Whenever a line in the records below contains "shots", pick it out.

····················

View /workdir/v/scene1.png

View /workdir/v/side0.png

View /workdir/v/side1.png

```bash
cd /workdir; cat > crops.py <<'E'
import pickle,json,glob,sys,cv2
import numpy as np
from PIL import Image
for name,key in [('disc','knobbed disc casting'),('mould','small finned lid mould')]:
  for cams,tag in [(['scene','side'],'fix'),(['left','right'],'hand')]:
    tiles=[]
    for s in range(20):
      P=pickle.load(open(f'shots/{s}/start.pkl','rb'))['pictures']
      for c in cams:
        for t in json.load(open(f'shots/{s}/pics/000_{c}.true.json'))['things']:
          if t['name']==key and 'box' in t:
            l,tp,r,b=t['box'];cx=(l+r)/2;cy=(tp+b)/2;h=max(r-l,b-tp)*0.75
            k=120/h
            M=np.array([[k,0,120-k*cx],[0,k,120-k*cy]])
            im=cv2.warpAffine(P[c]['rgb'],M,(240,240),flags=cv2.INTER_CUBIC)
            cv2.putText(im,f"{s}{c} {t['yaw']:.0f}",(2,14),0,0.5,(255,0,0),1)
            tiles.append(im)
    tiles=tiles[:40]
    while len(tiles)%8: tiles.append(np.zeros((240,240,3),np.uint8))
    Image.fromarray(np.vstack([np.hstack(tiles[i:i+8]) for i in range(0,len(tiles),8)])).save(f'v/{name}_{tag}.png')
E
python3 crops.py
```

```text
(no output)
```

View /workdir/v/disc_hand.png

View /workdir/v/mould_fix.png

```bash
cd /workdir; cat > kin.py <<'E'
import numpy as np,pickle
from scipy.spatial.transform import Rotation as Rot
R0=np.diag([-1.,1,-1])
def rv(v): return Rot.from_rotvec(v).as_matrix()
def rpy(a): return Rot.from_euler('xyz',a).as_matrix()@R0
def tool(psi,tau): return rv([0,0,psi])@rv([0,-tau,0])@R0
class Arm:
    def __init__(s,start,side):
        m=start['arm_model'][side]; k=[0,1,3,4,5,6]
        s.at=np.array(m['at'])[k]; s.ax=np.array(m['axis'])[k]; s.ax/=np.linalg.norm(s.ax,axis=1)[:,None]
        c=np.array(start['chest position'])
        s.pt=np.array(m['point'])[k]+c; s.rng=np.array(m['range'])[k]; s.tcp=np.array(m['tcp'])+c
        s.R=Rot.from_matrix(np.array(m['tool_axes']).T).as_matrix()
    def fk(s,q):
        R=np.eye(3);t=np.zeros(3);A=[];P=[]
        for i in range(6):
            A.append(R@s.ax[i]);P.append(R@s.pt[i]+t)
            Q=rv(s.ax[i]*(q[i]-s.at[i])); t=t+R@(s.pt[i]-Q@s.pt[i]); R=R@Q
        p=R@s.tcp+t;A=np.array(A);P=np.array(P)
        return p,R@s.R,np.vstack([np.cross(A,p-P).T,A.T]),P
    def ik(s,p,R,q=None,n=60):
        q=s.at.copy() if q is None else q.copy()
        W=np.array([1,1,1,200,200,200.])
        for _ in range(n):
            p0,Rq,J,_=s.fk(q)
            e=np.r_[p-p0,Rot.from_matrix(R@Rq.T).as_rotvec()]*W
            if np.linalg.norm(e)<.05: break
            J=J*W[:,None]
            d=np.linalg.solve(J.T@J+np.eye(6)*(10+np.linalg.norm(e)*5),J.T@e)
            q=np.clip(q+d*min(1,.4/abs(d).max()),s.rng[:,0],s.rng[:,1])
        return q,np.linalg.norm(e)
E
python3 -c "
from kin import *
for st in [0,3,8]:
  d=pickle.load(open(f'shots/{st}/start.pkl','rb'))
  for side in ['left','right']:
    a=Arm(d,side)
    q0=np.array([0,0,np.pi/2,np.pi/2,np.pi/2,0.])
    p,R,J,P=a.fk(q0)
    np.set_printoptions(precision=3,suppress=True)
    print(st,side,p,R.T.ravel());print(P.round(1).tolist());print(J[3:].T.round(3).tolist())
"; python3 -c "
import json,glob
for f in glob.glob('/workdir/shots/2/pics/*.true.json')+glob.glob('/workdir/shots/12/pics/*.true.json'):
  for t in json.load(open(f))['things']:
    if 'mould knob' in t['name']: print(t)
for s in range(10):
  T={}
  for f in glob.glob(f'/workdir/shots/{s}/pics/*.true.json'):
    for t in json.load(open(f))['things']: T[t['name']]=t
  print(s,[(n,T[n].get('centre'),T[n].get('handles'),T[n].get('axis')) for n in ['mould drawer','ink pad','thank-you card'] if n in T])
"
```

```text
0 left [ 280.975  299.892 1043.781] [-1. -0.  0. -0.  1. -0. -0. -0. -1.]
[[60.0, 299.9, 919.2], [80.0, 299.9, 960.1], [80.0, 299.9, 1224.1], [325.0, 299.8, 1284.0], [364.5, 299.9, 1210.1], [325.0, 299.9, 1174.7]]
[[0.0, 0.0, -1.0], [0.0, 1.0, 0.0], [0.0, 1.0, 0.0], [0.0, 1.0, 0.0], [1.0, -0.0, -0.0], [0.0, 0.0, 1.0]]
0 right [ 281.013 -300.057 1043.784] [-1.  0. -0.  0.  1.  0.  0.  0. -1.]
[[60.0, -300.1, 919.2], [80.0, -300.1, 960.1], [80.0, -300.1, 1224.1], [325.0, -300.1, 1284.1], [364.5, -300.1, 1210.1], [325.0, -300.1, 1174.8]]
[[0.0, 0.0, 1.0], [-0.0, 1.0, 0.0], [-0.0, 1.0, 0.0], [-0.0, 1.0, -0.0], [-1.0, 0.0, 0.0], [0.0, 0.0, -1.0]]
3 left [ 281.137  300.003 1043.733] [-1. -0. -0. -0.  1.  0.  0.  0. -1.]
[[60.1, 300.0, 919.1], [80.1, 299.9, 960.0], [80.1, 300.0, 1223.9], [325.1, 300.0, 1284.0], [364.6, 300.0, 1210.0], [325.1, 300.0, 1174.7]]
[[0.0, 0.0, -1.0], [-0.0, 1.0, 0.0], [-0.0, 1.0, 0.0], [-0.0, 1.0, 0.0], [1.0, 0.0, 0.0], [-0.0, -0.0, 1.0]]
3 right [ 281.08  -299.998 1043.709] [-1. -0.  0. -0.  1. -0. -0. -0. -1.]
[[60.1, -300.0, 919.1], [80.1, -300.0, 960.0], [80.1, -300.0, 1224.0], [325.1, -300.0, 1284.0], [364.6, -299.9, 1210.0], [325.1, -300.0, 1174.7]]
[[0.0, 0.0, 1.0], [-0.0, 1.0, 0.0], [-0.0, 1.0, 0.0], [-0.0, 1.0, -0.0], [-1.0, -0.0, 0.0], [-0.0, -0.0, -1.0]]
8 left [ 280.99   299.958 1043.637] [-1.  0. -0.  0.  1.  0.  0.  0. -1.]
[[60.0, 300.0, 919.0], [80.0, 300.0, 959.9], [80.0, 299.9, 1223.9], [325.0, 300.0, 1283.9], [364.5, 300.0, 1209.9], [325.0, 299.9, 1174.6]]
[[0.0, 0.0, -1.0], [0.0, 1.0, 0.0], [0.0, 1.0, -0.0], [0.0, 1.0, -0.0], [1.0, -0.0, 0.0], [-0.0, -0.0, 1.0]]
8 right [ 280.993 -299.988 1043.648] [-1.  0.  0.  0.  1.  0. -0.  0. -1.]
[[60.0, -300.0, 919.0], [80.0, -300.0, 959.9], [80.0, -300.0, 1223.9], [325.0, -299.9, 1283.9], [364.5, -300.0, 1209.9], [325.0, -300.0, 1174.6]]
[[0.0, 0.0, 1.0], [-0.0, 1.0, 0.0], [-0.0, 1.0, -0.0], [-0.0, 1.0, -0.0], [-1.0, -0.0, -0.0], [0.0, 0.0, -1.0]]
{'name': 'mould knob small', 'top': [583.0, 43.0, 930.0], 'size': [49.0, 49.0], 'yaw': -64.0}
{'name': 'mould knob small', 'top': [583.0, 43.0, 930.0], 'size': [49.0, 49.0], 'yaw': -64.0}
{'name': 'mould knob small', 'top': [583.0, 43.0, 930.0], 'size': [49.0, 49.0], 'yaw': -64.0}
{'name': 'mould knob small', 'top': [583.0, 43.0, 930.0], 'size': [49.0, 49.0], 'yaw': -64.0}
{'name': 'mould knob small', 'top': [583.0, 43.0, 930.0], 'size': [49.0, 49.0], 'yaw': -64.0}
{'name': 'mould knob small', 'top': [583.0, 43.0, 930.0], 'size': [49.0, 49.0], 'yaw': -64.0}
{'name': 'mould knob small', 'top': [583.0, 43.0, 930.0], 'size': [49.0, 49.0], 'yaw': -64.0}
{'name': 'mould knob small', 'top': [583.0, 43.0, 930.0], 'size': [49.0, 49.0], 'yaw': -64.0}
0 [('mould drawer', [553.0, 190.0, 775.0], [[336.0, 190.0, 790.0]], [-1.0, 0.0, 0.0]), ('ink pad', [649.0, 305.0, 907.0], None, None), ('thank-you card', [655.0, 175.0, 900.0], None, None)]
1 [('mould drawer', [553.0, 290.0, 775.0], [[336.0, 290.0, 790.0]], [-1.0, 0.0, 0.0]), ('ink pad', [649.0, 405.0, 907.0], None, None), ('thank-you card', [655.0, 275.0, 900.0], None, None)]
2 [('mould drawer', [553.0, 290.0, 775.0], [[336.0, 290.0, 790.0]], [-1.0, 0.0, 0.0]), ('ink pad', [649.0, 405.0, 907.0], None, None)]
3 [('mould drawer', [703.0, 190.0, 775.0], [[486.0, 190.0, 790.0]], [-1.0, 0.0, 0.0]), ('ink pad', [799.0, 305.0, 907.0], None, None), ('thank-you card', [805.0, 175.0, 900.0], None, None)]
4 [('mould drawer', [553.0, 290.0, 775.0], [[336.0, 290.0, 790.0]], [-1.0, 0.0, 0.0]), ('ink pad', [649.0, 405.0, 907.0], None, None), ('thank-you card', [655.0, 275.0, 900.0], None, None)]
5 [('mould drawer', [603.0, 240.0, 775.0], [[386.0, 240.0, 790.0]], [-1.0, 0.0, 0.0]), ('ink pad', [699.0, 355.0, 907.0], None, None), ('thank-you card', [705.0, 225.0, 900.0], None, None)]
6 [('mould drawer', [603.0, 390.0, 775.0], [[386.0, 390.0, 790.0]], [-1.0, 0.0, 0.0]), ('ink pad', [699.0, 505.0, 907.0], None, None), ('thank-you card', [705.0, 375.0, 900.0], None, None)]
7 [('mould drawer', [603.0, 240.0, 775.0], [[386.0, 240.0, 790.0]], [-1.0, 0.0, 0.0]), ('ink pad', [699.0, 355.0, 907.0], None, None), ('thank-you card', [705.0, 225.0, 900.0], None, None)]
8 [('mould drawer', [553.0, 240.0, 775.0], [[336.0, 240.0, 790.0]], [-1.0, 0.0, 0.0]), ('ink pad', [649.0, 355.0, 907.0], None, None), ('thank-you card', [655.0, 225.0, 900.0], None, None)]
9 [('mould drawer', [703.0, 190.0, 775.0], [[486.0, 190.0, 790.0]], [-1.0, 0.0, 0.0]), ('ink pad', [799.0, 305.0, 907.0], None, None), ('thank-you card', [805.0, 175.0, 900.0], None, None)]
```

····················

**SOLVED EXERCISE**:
      P=pickle.load(open(f'shots/{s}/start.pkl','rb'))['pictures']
        for t in json.load(open(f'shots/{s}/pics/000_{c}.true.json'))['things']:
  d=pickle.load(open(f'shots/{st}/start.pkl','rb'))
for f in glob.glob('/workdir/shots/2/pics/*.true.json')+glob.glob('/workdir/shots/12/pics/*.true.json'):
  for f in glob.glob(f'/workdir/shots/{s}/pics/*.true.json'):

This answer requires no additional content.